I will try to post on the barking issue within the next month or so...
Wow. I wish someone had taught me this ages ago. It makes perfect sense, but I have been saying "no" to both intentions and actions for years. You're a smart cookie.
Thanks, Ann! I learned this from hunters when I was very young. The retrievers who were new to the hunting experience would be so eager. Once they heard a shot, they knew that there was probably game to retrieve. The dogs would tremble with anticipation. Every fibre of their bodies would be crying out to run and to retrieve.

It would be completely wrong to say "no" to the dog at that point. It would confuse the young retriever and possibly take the enthusiasm out of the dog. A well time "ack" would remind the dog that he/she was suppose to be sitting. The hunters may see another flock of birds coming. By avoiding the "no", the hunters did not tell the dog that retrieving was wrong. The dog simply had to wait to be told to go. And when released to retrieve, it was glorious to see. The dog would experience pure joy. That was what Mother Nature had gifted that breed and that dog. Retrieving answered a call from its very DNA. And the dog never heard "no" in that situation. It only would have confused matters. That dog's skill and enthusiasm meant that there would be a fine meal of wild game that evening.
Interestingly, we use the same training philosophy on baby bird, and it seems to work well.
Over the years I've developed a good growl, always worked for me. :)

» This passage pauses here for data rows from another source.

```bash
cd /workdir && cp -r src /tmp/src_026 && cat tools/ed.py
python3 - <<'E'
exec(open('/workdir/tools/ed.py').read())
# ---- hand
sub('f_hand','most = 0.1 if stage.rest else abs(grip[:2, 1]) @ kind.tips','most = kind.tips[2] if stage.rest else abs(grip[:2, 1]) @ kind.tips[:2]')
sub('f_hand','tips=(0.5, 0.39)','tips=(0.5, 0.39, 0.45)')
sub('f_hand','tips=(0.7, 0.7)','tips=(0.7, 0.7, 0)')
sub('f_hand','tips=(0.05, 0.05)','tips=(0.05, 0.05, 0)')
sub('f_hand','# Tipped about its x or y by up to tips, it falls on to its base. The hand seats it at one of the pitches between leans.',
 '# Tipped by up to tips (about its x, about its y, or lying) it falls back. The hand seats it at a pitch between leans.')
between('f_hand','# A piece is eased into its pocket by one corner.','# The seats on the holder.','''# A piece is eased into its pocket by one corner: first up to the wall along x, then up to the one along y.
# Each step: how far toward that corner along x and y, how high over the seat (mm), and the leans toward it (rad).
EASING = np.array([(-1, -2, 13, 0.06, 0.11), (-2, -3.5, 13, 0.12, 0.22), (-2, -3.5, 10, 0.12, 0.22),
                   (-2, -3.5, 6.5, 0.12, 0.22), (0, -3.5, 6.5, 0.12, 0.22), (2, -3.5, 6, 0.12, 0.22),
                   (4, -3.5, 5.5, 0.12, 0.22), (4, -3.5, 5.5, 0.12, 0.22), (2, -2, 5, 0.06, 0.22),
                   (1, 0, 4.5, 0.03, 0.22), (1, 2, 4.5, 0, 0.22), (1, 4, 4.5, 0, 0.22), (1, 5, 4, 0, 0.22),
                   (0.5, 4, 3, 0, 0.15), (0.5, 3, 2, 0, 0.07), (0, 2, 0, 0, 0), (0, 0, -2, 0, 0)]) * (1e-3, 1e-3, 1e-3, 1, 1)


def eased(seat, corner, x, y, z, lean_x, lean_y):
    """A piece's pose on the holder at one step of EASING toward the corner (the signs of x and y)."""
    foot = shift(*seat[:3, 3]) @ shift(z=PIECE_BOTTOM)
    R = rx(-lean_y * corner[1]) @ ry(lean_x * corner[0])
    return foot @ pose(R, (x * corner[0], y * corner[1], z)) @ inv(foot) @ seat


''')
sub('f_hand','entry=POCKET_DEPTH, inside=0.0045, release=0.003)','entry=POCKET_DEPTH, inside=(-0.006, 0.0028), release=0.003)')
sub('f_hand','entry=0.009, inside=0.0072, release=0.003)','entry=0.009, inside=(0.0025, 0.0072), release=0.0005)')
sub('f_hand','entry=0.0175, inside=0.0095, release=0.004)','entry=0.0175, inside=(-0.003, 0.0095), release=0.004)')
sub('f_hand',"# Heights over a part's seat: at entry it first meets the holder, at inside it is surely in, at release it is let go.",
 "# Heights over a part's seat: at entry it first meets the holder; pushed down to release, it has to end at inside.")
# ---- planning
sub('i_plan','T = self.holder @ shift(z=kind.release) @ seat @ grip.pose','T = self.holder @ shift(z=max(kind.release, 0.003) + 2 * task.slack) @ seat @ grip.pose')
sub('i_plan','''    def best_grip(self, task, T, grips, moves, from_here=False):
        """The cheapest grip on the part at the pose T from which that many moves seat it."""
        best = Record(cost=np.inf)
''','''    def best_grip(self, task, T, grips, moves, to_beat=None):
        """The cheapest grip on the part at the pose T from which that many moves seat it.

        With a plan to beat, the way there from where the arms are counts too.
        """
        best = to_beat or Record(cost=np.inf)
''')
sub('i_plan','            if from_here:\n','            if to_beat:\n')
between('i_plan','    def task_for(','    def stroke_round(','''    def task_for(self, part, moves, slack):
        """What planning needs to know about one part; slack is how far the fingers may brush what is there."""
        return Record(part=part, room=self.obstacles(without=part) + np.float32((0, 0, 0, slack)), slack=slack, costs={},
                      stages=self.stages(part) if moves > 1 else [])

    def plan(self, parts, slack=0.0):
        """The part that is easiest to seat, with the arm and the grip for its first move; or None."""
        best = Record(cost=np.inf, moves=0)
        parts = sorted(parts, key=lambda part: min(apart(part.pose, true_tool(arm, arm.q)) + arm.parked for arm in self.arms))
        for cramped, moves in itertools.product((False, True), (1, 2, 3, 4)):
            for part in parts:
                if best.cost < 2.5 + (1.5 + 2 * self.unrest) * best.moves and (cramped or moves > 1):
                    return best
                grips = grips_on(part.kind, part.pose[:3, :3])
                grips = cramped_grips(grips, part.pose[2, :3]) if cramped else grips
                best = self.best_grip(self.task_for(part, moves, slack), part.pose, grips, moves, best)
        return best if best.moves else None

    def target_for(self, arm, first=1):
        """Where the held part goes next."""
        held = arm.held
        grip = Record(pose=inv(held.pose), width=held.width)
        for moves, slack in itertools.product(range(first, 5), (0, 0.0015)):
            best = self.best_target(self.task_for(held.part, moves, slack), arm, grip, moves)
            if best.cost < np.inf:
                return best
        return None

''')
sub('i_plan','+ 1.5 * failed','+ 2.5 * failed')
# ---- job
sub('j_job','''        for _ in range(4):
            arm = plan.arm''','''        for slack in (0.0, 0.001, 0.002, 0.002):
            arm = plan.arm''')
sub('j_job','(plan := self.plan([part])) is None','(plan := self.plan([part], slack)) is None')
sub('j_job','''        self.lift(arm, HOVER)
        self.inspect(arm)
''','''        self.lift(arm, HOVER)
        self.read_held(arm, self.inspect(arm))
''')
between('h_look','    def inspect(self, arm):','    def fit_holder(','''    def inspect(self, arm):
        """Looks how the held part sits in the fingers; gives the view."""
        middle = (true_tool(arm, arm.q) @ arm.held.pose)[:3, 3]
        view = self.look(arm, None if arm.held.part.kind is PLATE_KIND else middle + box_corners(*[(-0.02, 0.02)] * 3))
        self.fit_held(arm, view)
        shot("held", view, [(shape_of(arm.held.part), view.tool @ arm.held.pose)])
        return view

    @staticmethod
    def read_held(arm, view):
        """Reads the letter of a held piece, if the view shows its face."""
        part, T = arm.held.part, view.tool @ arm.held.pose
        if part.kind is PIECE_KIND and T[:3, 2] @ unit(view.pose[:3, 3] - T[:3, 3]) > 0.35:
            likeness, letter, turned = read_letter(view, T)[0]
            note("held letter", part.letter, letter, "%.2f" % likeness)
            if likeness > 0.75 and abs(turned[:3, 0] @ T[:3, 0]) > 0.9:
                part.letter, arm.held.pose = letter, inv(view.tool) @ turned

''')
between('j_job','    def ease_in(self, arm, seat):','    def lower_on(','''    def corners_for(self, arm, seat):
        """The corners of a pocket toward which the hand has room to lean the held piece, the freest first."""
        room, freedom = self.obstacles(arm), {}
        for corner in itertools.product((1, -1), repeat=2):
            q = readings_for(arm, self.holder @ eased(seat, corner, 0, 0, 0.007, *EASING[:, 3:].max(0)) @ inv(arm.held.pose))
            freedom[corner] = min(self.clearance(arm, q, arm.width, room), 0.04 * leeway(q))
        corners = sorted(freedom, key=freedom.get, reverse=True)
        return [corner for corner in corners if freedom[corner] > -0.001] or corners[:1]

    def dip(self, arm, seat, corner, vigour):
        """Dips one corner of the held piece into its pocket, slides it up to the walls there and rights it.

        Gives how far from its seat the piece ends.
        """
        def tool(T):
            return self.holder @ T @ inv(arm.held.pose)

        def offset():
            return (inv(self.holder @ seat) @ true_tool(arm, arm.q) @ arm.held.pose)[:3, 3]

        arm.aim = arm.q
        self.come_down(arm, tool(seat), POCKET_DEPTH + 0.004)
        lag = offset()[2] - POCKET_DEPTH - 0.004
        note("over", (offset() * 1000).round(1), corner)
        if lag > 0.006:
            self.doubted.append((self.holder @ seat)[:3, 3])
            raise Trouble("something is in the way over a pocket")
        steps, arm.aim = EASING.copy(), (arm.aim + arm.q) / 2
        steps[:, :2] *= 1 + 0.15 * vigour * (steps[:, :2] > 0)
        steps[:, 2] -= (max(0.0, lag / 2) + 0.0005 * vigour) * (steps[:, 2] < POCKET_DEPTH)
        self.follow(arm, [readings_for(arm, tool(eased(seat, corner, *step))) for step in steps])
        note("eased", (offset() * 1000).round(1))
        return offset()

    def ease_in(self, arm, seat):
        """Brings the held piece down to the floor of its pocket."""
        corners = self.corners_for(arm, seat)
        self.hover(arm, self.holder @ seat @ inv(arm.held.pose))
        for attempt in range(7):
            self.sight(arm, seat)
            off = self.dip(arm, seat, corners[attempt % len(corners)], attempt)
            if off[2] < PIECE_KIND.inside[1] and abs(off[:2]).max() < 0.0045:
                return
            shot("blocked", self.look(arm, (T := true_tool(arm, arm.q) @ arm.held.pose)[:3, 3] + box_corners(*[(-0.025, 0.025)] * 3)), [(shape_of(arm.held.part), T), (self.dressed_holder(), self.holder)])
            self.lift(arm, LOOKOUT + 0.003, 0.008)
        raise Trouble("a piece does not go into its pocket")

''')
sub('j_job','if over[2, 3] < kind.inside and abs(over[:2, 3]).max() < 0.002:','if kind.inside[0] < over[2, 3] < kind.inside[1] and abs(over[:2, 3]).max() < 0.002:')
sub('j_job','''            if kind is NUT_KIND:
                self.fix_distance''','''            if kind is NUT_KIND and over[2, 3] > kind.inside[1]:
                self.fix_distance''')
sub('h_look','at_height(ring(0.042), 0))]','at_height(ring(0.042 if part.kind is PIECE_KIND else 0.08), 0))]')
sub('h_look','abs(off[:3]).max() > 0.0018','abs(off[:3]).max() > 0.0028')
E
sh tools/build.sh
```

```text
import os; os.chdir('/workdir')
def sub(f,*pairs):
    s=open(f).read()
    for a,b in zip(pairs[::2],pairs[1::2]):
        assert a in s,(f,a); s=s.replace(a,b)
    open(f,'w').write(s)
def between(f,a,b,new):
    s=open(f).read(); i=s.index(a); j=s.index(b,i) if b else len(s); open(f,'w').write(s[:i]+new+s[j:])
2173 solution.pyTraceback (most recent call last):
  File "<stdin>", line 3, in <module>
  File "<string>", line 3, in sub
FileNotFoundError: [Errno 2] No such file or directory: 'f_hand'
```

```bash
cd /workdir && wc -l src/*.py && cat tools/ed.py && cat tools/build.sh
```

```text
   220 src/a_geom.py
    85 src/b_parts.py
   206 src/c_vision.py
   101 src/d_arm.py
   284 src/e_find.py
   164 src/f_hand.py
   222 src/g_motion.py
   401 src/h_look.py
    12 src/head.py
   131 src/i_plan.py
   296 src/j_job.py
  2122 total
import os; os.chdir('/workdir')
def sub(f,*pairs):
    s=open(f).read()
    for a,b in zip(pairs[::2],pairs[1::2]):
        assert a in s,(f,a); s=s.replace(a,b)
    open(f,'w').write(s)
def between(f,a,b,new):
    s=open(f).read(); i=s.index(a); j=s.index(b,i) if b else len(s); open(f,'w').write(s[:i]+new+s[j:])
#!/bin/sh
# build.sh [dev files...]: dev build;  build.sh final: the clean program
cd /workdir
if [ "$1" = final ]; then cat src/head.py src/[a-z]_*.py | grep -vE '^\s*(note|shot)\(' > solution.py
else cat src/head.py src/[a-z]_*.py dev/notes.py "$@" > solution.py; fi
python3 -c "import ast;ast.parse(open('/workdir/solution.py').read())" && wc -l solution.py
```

My sister uses baby gibberish and it never works, LOL
like most of the others I'm a "eh" person myself. Low if it's just a thought they are considering sharper if they are moving forward to the object. They both seem to get it. Not that they always listen to me, but they know what I want. Our older lab mix is so stubborn some days I have to get up and move towards her for her to give up her objective. Then she gives me this big fake dumb grin like "oooohh, that's what you wanted". Ppthh, I swear these animals are smarter than me.
Personally, I just have a heap of trouble with the whole negative thing. It's like "No." Then, it's like "Do it." That's all I hear. Like when they say, "Don't lick the door knob." You just have to lick. Jess' sayin'.
My dog instantly understood the meaning of "ach." She remains on the fence about "No."
Jane, I do use a "nice throaty ahem", works great. It also works pretty good when my wife uses it on me - coincidence?. I think not.